I recently completed the first two courses in the Machine Learning Specialization on Coursera and have been trying to apply what I’ve learned by participating in beginner-level competitions on Kaggle and exploring some DrivenData challenges.
However, I noticed that I’m struggling when it comes to effectively cleaning the data and drawing meaningful insights. Specifically, I find it difficult to decide which features to include or exclude based on their relevance to the target variable — something I’ve seen other participants do quite well.
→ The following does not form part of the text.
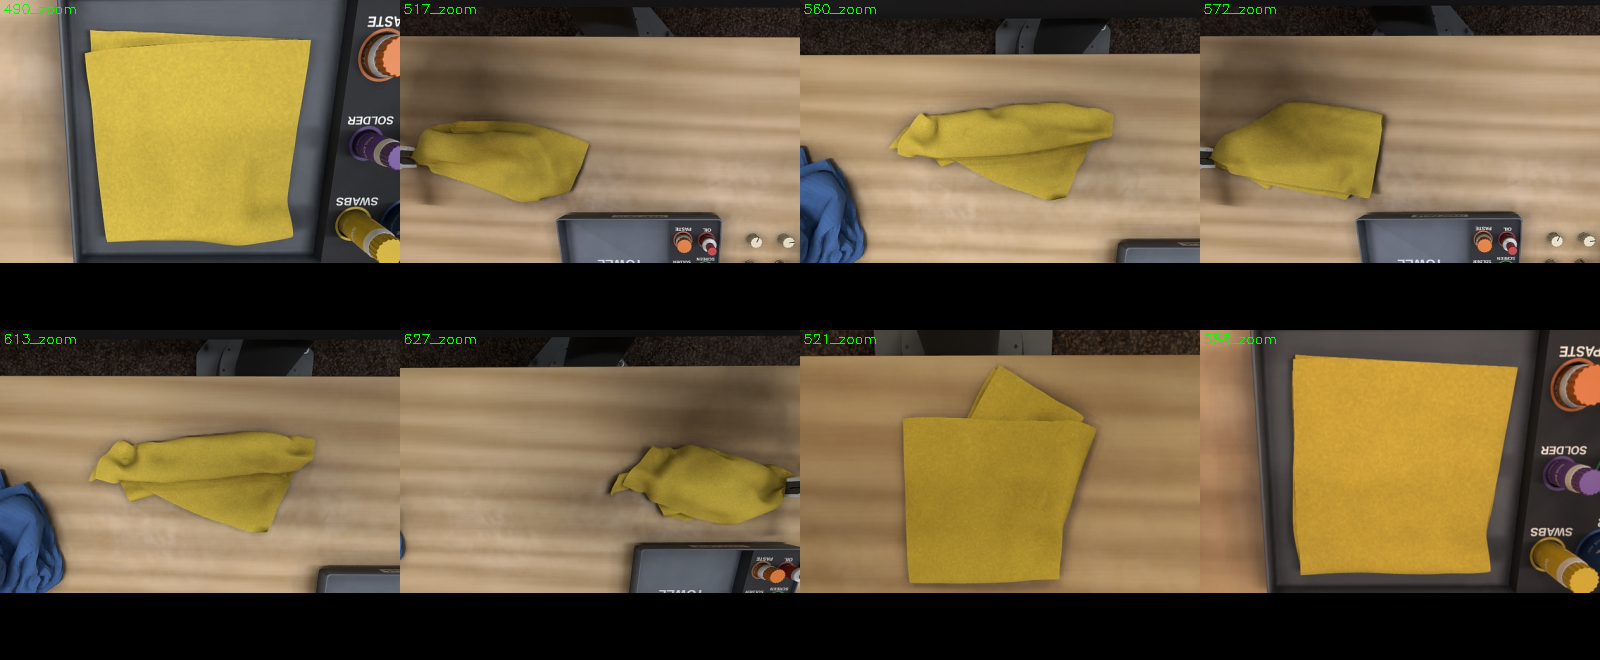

I’m wondering if it would be beneficial to first take a course on Exploratory Data Analysis (EDA) or a similar topic to strengthen my understanding. If so, I’d be grateful if you could recommend any good resources.
On the other hand, it’s also possible that I may have chosen datasets that aren’t very beginner-friendly. If that’s the case, I’d really appreciate any suggestions for simpler datasets that are well-suited for someone at my level.
Hi @Karthik14, this is a great question, and I relate to your experience. Kaggle is an intimidating place, and many times, I didn’t understand the code or the solutions. Keep in mind that this code (at least the top solutions) is written by the top percent of data scientists and machine learning engineers, so it might be difficult to understand.
What I did is try to learn more Python, many times lack of understanding of Python leads to a poor understanding of the code and solution, also I concluded that having a broad understanding of every field of data is what makes the difference, for instance, a medical student learns from Obstetrics to traumatology, it doesn’t matter what you want to master you need to learn the broad aspects of medicine, the same applies to this, understand data analytics, data engineer, data science and machine learning engineer is what would make you stand out no matter the specialized path you choose.
Currently, there is a specialization going on for all the fields I just mentioned. I haven’t taken the data analytics specialization, so I cannot say.
I took this career path on Dataquest data analytics and it was really useful for the incremental learning approach, and the practical exercise.
@Karthik14 Since you’re looking to improve your Exploratory Data Analysis (EDA) and feature selection skills, here are some great courses to check out:
I really appreciate your suggestions and will definitely work on gaining knowledge in the areas you’ve highlighted. Also, thanks for recommending Dataquest. it looks like a fantastic resource, and I’m excited to give it a try.